Abstract

Ammonia is an attractive hydrogen carrier and zero-carbon fuel for achieving de-carbonization targets. However, realistic engines with pure ammonia often suffer from serious issues like ignition instabilities, combustion variations, and heavy emissions. It has shown that ammonia combustion is highly sensitive to combustion boundary conditions. However, comprehensive parametric studies on combustion and emissions of ammonia engines are still lacking currently. In this work, ammonia combustion and emissions were numerically investigated in a spark-ignition engine under various operating conditions, emphasis on pressure characteristics, combustion flow field, and NOx and unburned NH3 emissions. The results show that ammonia combustion can be promoted significantly at elevated intake temperatures and pressures and compression ratios, manifesting increased peak pressure, accelerated flame propagation, and shortened combustion duration. Indicated power increases at elevated compression ratios and intake pressures while decreasing at elevated intake temperatures. Equivalence ratios affect ammonia combustion nonmonotonically, and the highest peak pressure and thermal efficiency are achieved at Φ = 1.2 and 1.1, respectively. Besides, equivalence ratios have large impacts on the shortening of late-stage combustion duration (i.e., CA50-CA90).
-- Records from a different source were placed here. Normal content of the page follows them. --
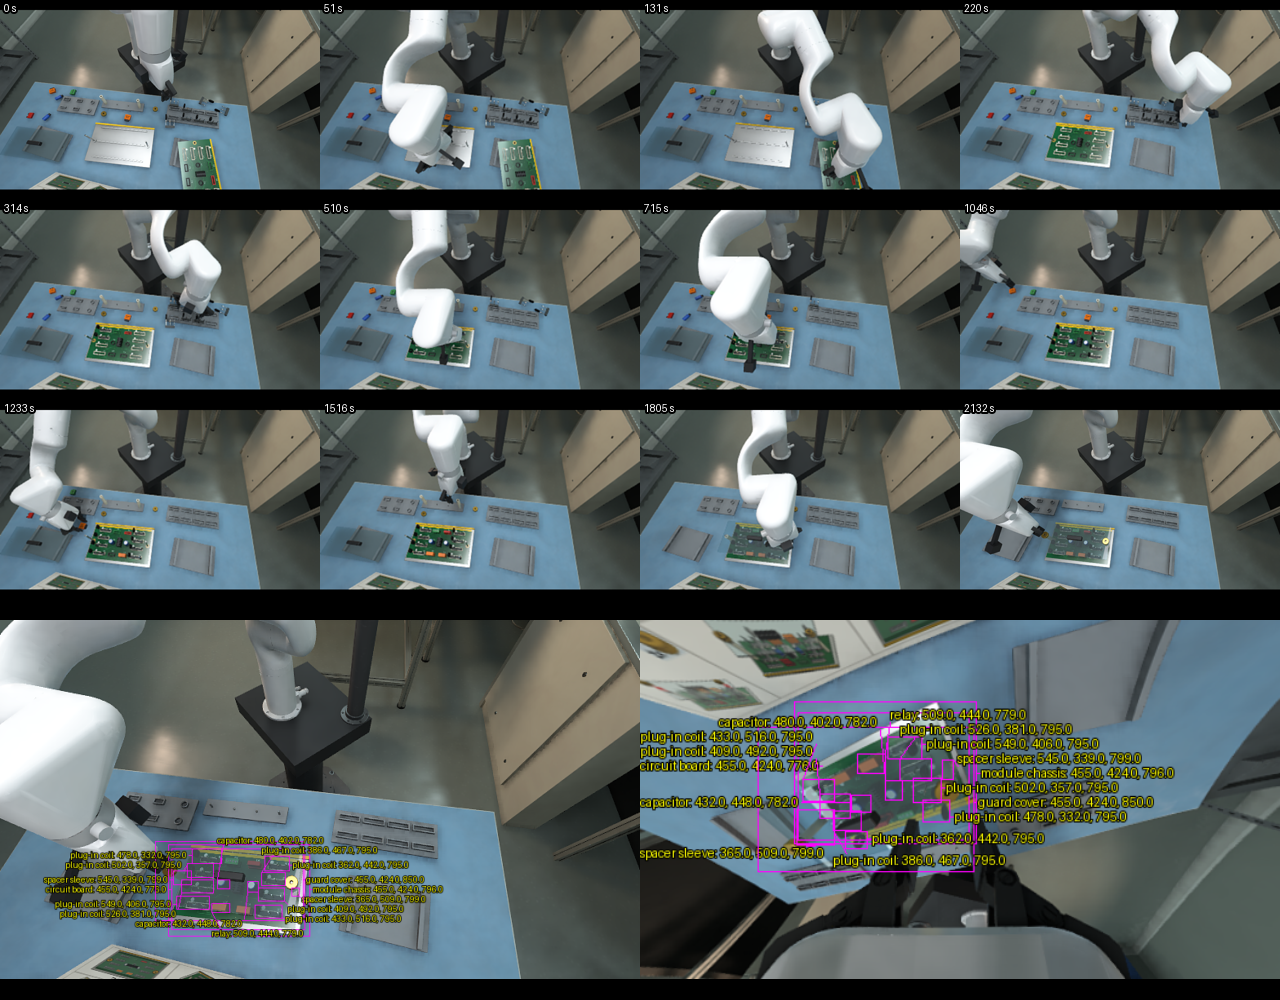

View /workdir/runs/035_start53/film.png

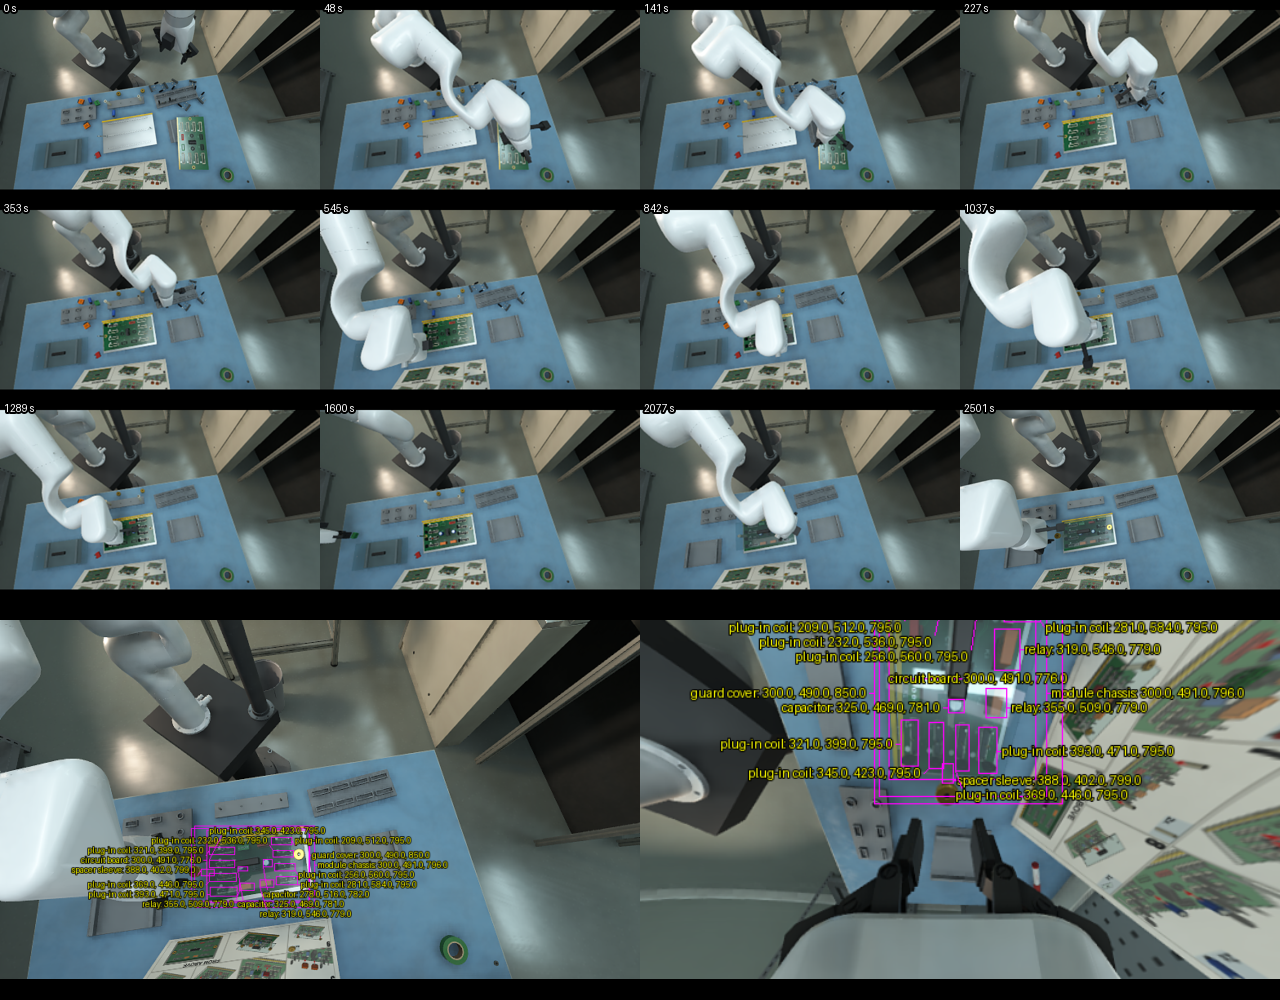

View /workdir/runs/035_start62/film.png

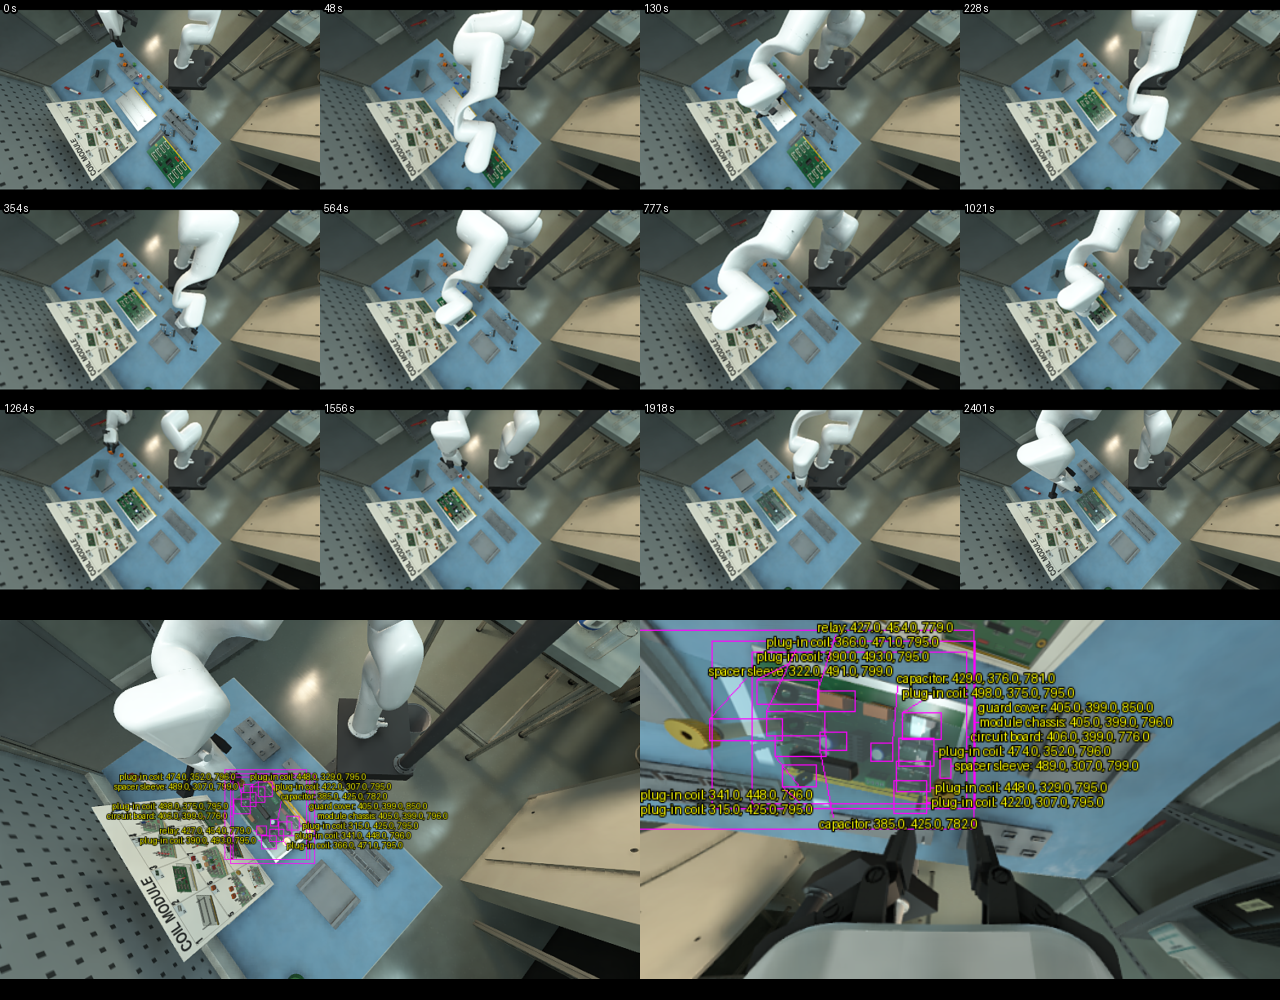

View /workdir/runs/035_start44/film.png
Regarding emission characteristics, it shows that fuel-NO is dominant while thermal-NO is minimal. Equivalence ratios can result in pronounced NO emissions under lean-burning conditions. Unburned NH3 decreases while NO2 and N2O remain low levels at an elevated compression ratio, intake temperature and pressure and equivalence ratio of around 1.1. This work demonstrates the significance of active thermo-atmosphere in the optimization of ammonia engine performance.